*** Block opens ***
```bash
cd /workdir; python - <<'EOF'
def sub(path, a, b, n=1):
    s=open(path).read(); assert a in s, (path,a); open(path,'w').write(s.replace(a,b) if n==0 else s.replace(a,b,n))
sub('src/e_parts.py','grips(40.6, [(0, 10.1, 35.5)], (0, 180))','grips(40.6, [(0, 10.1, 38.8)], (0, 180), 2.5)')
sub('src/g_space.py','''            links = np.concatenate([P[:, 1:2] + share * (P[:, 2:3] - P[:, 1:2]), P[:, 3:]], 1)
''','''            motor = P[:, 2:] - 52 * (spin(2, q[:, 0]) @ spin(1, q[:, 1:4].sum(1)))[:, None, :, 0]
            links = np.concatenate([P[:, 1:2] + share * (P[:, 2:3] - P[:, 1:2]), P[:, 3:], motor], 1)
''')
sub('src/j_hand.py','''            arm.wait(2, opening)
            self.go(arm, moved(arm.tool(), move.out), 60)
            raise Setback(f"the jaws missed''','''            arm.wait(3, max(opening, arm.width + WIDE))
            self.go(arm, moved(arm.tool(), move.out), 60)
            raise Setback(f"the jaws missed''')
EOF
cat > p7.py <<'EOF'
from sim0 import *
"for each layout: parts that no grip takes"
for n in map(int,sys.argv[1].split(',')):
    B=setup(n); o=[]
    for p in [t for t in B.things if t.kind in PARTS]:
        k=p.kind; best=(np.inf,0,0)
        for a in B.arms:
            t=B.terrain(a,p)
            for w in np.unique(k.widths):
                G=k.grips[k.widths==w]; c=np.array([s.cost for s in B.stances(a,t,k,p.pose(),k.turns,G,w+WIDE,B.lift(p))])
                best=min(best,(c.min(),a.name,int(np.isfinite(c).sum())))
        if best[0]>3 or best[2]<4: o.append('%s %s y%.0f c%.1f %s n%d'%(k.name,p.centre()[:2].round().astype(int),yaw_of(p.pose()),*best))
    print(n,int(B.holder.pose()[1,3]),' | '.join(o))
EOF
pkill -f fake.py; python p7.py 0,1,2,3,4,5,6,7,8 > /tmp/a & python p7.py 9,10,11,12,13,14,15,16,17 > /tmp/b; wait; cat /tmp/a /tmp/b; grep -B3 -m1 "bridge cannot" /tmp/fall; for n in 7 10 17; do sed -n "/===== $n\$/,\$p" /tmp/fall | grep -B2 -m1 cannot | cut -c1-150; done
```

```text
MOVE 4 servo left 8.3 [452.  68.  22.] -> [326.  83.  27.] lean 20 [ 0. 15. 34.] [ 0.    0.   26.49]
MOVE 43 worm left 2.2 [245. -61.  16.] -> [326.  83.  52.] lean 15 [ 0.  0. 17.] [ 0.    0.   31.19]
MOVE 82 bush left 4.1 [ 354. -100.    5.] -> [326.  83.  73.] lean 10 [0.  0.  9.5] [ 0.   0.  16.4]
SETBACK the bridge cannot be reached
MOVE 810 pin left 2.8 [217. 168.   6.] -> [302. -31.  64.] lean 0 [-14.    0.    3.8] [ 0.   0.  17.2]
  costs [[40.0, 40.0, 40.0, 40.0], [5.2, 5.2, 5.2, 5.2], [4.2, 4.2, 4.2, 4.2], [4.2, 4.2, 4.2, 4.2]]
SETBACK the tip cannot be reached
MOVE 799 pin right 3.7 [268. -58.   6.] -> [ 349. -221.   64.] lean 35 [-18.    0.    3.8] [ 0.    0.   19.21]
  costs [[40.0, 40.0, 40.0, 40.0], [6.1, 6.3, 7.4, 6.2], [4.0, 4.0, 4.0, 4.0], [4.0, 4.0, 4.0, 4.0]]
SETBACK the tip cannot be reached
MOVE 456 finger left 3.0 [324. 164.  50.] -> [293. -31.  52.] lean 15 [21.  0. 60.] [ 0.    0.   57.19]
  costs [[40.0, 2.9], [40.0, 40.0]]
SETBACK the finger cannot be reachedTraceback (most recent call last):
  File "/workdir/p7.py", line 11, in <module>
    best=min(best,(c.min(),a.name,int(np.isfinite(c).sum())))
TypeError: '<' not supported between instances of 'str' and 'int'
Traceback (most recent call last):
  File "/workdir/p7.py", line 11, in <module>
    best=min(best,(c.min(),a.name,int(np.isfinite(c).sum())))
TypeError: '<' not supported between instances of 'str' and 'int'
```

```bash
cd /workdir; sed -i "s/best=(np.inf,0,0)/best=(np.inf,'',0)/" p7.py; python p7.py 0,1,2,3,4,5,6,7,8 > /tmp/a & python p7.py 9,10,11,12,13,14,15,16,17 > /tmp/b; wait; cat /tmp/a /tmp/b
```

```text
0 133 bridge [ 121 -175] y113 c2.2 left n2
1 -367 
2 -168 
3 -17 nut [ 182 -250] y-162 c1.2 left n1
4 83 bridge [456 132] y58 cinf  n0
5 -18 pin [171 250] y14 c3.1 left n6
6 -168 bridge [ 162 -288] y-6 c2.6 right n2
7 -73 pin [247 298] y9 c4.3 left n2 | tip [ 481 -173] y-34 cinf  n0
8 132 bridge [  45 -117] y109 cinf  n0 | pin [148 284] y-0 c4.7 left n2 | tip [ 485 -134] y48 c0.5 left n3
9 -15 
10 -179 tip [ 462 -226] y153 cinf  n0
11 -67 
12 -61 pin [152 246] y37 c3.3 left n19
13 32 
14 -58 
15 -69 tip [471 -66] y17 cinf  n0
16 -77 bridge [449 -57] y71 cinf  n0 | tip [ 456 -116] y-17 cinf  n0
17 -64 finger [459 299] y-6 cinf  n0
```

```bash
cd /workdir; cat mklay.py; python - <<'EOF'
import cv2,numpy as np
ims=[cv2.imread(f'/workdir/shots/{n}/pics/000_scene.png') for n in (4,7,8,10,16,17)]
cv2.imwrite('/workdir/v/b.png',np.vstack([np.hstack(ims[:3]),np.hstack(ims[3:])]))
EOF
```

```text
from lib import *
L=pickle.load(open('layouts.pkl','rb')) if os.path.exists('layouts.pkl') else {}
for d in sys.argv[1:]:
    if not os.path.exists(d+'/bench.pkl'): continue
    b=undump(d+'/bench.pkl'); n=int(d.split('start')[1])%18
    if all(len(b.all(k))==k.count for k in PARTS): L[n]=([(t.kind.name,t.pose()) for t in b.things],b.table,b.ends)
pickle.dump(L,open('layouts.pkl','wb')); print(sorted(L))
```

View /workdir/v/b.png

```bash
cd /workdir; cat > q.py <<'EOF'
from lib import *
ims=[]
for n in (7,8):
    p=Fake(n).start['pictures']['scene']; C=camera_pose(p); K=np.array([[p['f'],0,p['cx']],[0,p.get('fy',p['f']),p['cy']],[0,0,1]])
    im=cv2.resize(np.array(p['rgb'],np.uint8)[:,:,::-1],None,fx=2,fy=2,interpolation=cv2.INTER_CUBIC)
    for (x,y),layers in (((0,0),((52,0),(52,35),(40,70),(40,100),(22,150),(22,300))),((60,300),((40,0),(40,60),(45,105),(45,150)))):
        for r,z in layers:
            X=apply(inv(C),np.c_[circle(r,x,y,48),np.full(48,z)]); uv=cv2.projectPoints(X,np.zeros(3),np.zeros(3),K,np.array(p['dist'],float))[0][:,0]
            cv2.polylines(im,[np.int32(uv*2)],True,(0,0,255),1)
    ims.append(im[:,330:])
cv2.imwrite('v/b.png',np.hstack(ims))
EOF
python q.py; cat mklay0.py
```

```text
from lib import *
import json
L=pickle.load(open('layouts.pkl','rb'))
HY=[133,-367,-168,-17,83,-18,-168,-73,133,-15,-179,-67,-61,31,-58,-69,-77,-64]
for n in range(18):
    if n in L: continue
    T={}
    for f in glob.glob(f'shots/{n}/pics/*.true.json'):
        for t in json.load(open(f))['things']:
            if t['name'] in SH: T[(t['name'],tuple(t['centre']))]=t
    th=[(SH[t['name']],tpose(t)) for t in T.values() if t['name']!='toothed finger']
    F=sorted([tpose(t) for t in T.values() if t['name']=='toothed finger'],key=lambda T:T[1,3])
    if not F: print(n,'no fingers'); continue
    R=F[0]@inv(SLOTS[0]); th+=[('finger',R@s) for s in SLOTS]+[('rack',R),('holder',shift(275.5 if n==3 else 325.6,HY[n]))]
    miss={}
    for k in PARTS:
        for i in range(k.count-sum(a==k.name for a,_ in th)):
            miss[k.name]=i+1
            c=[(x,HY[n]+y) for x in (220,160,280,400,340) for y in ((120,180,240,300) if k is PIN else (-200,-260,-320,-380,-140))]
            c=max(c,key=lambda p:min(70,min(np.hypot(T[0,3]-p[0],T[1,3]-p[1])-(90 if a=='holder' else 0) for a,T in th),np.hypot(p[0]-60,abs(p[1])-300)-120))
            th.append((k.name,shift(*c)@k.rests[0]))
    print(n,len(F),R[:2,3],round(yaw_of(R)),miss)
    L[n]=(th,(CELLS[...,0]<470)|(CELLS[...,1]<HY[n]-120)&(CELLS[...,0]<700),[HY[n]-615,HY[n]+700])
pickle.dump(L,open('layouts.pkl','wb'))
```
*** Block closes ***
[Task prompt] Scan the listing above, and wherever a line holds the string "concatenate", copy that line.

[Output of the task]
sub('src/g_space.py','''            links = np.concatenate([P[:, 1:2] + share * (P[:, 2:3] - P[:, 1:2]), P[:, 3:]], 1)
            links = np.concatenate([P[:, 1:2] + share * (P[:, 2:3] - P[:, 1:2]), P[:, 3:], motor], 1)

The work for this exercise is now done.